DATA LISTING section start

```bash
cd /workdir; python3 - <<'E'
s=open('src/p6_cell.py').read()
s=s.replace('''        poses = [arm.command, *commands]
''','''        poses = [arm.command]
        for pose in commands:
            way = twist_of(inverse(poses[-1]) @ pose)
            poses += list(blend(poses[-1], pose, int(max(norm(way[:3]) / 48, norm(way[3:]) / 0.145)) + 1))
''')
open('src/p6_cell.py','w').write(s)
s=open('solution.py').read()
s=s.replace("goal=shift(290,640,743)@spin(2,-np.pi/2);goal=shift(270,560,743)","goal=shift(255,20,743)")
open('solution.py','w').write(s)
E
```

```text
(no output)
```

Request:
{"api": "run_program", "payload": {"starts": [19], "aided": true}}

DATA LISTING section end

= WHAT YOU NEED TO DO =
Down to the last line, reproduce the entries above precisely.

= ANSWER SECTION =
```bash
cd /workdir; python3 - <<'E'
s=open('src/p6_cell.py').read()
s=s.replace('''        poses = [arm.command, *commands]
''','''        poses = [arm.command]
        for pose in commands:
            way = twist_of(inverse(poses[-1]) @ pose)
            poses += list(blend(poses[-1], pose, int(max(norm(way[:3]) / 48, norm(way[3:]) / 0.145)) + 1))
''')
open('src/p6_cell.py','w').write(s)
s=open('solution.py').read()
s=s.replace("goal=shift(290,640,743)@spin(2,-np.pi/2);goal=shift(270,560,743)","goal=shift(255,20,743)")
open('solution.py','w').write(s)
E
```

```text
(no output)
```

Request:
{"api": "run_program", "payload": {"starts": [19], "aided": true}}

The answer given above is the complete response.